Her father, literally an old sea dog, had inherited a few shapeshifter traits, though he was not yet nor would he ever be a full-blooded werewolf. Captain Bluebeard couldn't change shape under the full moon—or any moon—but he did have a terrible growl, a worse bite than bark, acute hearing, and could sniff out a ship in the dead of night. He also aged somewhat slower than humans. Eve had a few werewolf attributes herself, but interspecies marriages to mortals had diluted the Bluebeard blood severely. By the time the shape-shifter genes reached Eve, she was left with merely an acute sense of smell and rather warm blood, often going without a cape until winter's first snowfall.

It had been Eve's paternal grandmother who had passed on the genes. Grandmother Ruby had been a full-blooded werewolf, and had raised Eve after Eve's mother died when she was a girl. Eve had loved Ruby dearly, even though as the years passed the woman had gone beyond eccentricity into sheer lunacy. Werewolves, as Eve learned early in life, could shift shapes only when the moon was full, and in fact they had to change form then. But after the full moon came and went, Eve's dear daft grandmother would howl and wander the house in search of her full-length fur wrap that she always seemed to "lose" for twenty-some days every month.

It was from tending to her grandmother in the old woman's final years that Eve had recognized what she wanted to do with her life, which had nothing whatsoever to do with pirates or plunder. Instead, she yearned to help others who were struck with mental instability—especially those who were stark, howling mad. Thus, after her grandmother's death, Eve had dedicated her life to the cause. Helping the supernaturally insane, she hoped to become a "psychiatrist"—a new scientific term for those who studied illnesses of the mind.
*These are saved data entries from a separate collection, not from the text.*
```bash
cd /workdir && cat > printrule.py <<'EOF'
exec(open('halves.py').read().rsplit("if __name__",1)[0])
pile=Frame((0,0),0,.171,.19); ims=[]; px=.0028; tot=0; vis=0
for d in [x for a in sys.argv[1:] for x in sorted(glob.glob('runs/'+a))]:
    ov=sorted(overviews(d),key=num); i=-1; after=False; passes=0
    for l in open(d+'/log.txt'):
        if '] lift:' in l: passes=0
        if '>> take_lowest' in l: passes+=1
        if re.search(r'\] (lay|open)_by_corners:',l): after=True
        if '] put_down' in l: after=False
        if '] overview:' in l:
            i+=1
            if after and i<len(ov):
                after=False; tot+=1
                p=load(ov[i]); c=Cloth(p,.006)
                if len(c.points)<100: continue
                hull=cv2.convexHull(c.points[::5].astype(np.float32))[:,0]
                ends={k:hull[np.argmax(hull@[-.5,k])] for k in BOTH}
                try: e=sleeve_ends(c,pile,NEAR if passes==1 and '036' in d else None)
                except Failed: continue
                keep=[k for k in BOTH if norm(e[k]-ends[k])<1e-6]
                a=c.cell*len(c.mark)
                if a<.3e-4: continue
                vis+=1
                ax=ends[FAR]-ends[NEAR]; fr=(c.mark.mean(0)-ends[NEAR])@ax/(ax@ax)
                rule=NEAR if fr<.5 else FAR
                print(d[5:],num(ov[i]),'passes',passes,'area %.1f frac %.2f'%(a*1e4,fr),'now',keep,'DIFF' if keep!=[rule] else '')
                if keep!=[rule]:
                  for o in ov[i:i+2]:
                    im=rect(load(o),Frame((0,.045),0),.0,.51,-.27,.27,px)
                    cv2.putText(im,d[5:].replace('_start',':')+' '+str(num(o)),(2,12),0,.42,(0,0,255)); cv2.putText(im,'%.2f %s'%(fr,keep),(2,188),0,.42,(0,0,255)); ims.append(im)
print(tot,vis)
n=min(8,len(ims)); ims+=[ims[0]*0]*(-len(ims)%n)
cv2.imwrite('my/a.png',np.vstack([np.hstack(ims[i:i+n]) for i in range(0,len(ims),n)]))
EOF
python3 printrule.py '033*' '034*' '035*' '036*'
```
In the past, this new field of psychiatry would have been considered witchcraft, and practitioners would have been burned at the stake. But as time marched forward, so did acceptance. It was the modern world now, and medical science was finally venturing out of the closet. The medical community had discovered that the mind could be diseased like other parts of the body, and with this groundbreaking revelation it had become the general consensus among men of intellect that the insane could be helped to live more normal lives.